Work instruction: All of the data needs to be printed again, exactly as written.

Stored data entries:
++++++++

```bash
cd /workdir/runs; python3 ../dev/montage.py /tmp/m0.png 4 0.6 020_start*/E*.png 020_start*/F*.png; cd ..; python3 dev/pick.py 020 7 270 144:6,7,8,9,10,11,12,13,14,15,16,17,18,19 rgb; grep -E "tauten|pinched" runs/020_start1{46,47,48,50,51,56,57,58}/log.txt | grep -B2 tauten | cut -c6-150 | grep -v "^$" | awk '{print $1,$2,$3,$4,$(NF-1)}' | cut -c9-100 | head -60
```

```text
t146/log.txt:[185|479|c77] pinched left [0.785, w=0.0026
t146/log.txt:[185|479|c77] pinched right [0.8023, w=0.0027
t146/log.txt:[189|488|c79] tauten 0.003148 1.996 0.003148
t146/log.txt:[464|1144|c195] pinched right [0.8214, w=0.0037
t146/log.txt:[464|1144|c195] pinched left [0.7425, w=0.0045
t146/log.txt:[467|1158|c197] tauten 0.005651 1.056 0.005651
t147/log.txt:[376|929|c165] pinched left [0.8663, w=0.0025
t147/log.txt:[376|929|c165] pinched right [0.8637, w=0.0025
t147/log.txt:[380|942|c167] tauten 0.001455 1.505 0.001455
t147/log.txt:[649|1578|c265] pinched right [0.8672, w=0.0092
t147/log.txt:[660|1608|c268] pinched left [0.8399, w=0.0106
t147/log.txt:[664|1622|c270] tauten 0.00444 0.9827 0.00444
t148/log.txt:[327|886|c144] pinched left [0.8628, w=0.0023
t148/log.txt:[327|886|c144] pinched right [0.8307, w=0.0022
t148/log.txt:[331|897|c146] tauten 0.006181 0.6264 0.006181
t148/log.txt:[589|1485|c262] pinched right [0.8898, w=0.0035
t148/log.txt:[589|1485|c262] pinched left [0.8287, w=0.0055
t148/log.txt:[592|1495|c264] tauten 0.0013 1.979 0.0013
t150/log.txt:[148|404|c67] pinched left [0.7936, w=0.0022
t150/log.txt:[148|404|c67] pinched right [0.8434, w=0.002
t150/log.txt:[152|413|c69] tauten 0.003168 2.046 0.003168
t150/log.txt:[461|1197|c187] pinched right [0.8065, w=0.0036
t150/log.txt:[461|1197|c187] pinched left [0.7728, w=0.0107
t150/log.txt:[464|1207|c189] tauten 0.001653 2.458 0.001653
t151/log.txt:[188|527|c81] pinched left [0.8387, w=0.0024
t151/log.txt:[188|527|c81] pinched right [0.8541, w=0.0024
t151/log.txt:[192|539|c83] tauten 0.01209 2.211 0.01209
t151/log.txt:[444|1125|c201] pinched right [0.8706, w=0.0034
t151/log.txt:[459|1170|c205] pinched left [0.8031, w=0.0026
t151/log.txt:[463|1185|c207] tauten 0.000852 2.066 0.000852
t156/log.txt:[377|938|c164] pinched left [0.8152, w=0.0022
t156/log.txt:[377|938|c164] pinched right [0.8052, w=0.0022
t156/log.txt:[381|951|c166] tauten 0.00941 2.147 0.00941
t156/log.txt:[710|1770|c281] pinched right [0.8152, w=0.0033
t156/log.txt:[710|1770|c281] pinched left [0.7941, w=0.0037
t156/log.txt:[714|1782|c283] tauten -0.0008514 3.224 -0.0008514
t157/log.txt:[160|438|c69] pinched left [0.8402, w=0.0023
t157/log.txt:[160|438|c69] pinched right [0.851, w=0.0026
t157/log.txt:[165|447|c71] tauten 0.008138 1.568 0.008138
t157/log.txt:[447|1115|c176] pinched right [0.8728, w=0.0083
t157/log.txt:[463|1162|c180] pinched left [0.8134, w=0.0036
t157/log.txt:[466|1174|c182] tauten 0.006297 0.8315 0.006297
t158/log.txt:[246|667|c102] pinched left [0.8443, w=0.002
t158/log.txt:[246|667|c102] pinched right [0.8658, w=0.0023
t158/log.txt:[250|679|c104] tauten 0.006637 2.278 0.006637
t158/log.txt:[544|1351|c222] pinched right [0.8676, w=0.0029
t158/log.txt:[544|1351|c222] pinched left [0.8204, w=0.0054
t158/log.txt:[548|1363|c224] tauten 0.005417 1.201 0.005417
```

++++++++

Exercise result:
```bash
cd /workdir/runs; python3 ../dev/montage.py /tmp/m0.png 4 0.6 020_start*/E*.png 020_start*/F*.png; cd ..; python3 dev/pick.py 020 7 270 144:6,7,8,9,10,11,12,13,14,15,16,17,18,19 rgb; grep -E "tauten|pinched" runs/020_start1{46,47,48,50,51,56,57,58}/log.txt | grep -B2 tauten | cut -c6-150 | grep -v "^$" | awk '{print $1,$2,$3,$4,$(NF-1)}' | cut -c9-100 | head -60
```

```text
t146/log.txt:[185|479|c77] pinched left [0.785, w=0.0026
t146/log.txt:[185|479|c77] pinched right [0.8023, w=0.0027
t146/log.txt:[189|488|c79] tauten 0.003148 1.996 0.003148
t146/log.txt:[464|1144|c195] pinched right [0.8214, w=0.0037
t146/log.txt:[464|1144|c195] pinched left [0.7425, w=0.0045
t146/log.txt:[467|1158|c197] tauten 0.005651 1.056 0.005651
t147/log.txt:[376|929|c165] pinched left [0.8663, w=0.0025
t147/log.txt:[376|929|c165] pinched right [0.8637, w=0.0025
t147/log.txt:[380|942|c167] tauten 0.001455 1.505 0.001455
t147/log.txt:[649|1578|c265] pinched right [0.8672, w=0.0092
t147/log.txt:[660|1608|c268] pinched left [0.8399, w=0.0106
t147/log.txt:[664|1622|c270] tauten 0.00444 0.9827 0.00444
t148/log.txt:[327|886|c144] pinched left [0.8628, w=0.0023
t148/log.txt:[327|886|c144] pinched right [0.8307, w=0.0022
t148/log.txt:[331|897|c146] tauten 0.006181 0.6264 0.006181
t148/log.txt:[589|1485|c262] pinched right [0.8898, w=0.0035
t148/log.txt:[589|1485|c262] pinched left [0.8287, w=0.0055
t148/log.txt:[592|1495|c264] tauten 0.0013 1.979 0.0013
t150/log.txt:[148|404|c67] pinched left [0.7936, w=0.0022
t150/log.txt:[148|404|c67] pinched right [0.8434, w=0.002
t150/log.txt:[152|413|c69] tauten 0.003168 2.046 0.003168
t150/log.txt:[461|1197|c187] pinched right [0.8065, w=0.0036
t150/log.txt:[461|1197|c187] pinched left [0.7728, w=0.0107
t150/log.txt:[464|1207|c189] tauten 0.001653 2.458 0.001653
t151/log.txt:[188|527|c81] pinched left [0.8387, w=0.0024
t151/log.txt:[188|527|c81] pinched right [0.8541, w=0.0024
t151/log.txt:[192|539|c83] tauten 0.01209 2.211 0.01209
t151/log.txt:[444|1125|c201] pinched right [0.8706, w=0.0034
t151/log.txt:[459|1170|c205] pinched left [0.8031, w=0.0026
t151/log.txt:[463|1185|c207] tauten 0.000852 2.066 0.000852
t156/log.txt:[377|938|c164] pinched left [0.8152, w=0.0022
t156/log.txt:[377|938|c164] pinched right [0.8052, w=0.0022
t156/log.txt:[381|951|c166] tauten 0.00941 2.147 0.00941
t156/log.txt:[710|1770|c281] pinched right [0.8152, w=0.0033
t156/log.txt:[710|1770|c281] pinched left [0.7941, w=0.0037
t156/log.txt:[714|1782|c283] tauten -0.0008514 3.224 -0.0008514
t157/log.txt:[160|438|c69] pinched left [0.8402, w=0.0023
t157/log.txt:[160|438|c69] pinched right [0.851, w=0.0026
t157/log.txt:[165|447|c71] tauten 0.008138 1.568 0.008138
t157/log.txt:[447|1115|c176] pinched right [0.8728, w=0.0083
t157/log.txt:[463|1162|c180] pinched left [0.8134, w=0.0036
t157/log.txt:[466|1174|c182] tauten 0.006297 0.8315 0.006297
t158/log.txt:[246|667|c102] pinched left [0.8443, w=0.002
t158/log.txt:[246|667|c102] pinched right [0.8658, w=0.0023
t158/log.txt:[250|679|c104] tauten 0.006637 2.278 0.006637
t158/log.txt:[544|1351|c222] pinched right [0.8676, w=0.0029
t158/log.txt:[544|1351|c222] pinched left [0.8204, w=0.0054
t158/log.txt:[548|1363|c224] tauten 0.005417 1.201 0.005417
```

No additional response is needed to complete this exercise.